The weather, and my luck, changed

As winter turned to spring, it felt natural to get outside, not only into the woods with its growing green buds, but into town, where people emerged along with the tulips and daffodils. My daughter loved the colors, birds, and fresh air. But her favorite thing? The hordes of babies, bursting into civilization after they too had spent months indoors. The burping, bundles of joy gravitated towards one another and offered their drool-covered fists in greeting and mutual admiration.

As infants tend to be accompanied by adults, it was only natural that I meet their handlers, baby gear-hauling pack mules known as mothers. Like me, the moms were tired, so very tired, and hungry. Hungry from all of the calorie-sucking breastfeeding and hungry, so very hungry, for companionship.

Connection, and then something more

We didn’t make it obvious at first (none of us were Samanthas after all), instead opting for a more casual approach. “Aww, so cute, what’s her name?” or “What a happy boy! How old is he?” we all said to one another. Our children were our currency as we bartered possible friendship.
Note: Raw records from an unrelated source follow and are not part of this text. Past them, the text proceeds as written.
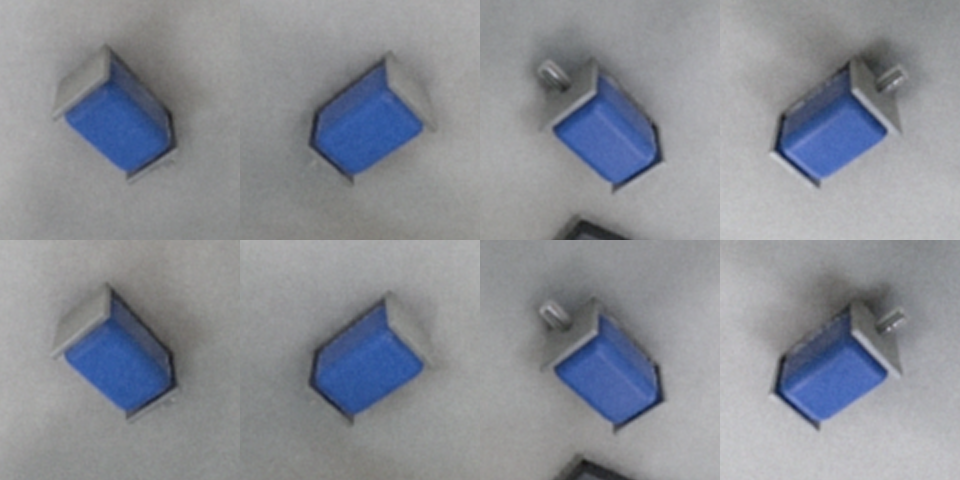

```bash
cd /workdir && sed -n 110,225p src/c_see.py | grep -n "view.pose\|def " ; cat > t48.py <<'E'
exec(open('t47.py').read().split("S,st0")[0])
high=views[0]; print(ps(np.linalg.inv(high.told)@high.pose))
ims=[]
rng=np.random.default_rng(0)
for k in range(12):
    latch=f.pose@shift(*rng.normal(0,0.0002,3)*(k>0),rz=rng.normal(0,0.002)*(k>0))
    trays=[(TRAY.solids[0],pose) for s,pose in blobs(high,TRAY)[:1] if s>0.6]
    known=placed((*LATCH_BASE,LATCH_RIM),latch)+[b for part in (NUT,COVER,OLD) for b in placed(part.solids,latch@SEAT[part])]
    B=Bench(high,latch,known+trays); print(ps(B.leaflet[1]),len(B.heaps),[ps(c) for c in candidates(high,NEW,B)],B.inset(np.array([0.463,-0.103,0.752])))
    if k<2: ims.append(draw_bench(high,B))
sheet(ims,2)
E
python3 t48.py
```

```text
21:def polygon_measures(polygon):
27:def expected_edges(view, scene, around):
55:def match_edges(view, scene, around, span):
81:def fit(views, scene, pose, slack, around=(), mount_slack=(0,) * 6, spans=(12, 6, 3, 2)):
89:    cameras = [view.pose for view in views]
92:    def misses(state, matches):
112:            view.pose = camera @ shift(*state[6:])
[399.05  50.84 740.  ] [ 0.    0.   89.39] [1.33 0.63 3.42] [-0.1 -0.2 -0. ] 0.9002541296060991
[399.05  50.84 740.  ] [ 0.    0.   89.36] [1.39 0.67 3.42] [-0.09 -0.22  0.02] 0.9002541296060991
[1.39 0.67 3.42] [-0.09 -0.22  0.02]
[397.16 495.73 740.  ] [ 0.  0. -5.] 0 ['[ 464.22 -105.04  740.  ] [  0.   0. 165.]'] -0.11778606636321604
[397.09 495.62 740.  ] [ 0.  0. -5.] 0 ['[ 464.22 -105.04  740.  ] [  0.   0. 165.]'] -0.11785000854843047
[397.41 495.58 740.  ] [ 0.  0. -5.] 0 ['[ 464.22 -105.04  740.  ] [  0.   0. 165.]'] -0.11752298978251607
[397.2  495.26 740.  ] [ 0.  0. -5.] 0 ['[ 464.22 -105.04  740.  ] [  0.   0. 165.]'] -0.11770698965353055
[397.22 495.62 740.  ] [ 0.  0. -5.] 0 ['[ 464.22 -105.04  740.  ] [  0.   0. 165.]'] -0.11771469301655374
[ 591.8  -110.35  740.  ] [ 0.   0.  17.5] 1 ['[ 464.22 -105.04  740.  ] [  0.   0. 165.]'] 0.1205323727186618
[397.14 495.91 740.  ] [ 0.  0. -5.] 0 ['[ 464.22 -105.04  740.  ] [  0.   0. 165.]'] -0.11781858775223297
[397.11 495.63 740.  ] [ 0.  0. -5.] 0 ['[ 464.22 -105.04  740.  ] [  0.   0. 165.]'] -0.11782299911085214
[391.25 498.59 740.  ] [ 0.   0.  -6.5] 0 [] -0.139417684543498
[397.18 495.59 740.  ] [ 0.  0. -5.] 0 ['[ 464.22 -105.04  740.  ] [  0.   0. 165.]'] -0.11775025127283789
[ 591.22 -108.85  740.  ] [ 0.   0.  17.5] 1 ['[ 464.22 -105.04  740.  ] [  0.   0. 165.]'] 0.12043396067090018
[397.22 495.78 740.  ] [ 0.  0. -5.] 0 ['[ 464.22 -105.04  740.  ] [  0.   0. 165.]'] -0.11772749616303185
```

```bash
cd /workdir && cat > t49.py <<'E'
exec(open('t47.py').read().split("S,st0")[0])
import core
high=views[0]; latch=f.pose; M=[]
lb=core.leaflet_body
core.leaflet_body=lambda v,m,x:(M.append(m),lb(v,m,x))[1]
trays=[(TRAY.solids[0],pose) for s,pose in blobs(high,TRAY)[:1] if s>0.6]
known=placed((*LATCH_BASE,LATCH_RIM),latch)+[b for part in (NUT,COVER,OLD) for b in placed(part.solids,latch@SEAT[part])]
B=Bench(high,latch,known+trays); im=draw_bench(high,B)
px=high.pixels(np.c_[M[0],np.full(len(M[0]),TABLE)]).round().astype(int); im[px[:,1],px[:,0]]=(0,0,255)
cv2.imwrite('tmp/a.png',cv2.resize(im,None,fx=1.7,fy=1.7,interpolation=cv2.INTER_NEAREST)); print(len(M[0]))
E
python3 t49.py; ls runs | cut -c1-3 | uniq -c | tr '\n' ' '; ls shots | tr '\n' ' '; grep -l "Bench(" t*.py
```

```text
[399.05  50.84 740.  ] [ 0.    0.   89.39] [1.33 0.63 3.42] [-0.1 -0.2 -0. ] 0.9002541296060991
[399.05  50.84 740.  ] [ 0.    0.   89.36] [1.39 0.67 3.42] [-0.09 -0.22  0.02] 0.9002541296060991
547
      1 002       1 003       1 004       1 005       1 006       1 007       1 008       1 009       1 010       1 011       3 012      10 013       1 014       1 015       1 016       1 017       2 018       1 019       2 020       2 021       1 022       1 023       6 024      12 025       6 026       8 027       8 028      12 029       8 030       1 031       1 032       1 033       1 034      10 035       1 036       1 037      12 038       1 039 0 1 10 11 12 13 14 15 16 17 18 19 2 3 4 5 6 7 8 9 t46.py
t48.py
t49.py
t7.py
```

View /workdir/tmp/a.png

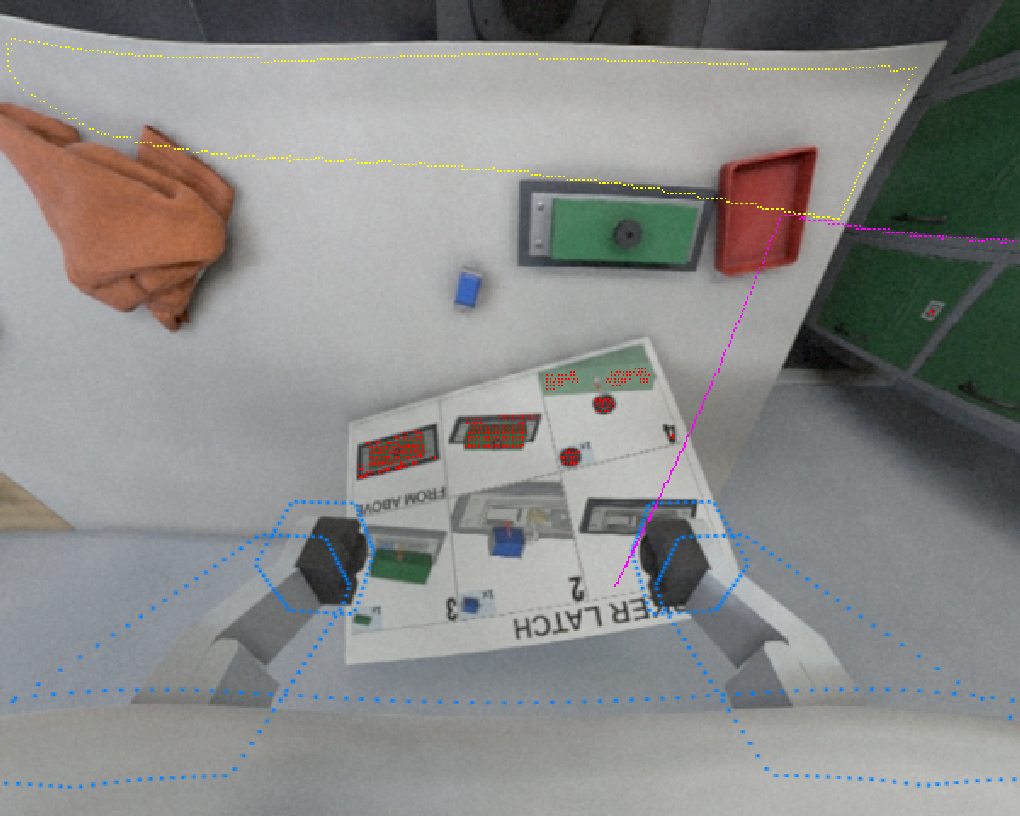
It didn’t take long; our town is small. We kept running into each other at the library, the grocery store, and at the park, which is heaven on earth for children and parents alike — the kids get to run free and the parents get to sometimes sit on a bench. When we recognized another mom, we kept saying how sweet each other’s babies were, and started introducing ourselves, eventually asking for phone numbers.

Finding my people

Today, I belong to a few different groups of women that I can text on the regular, organizing get-togethers with the kids during the day and evenings out with wine after the kids go to bed.

As the saying goes, when you know you know. And we knew. We knew we needed each other. And the children who drew us inward for nine months were the same ones who drew us outward, toward each other, toward new friends.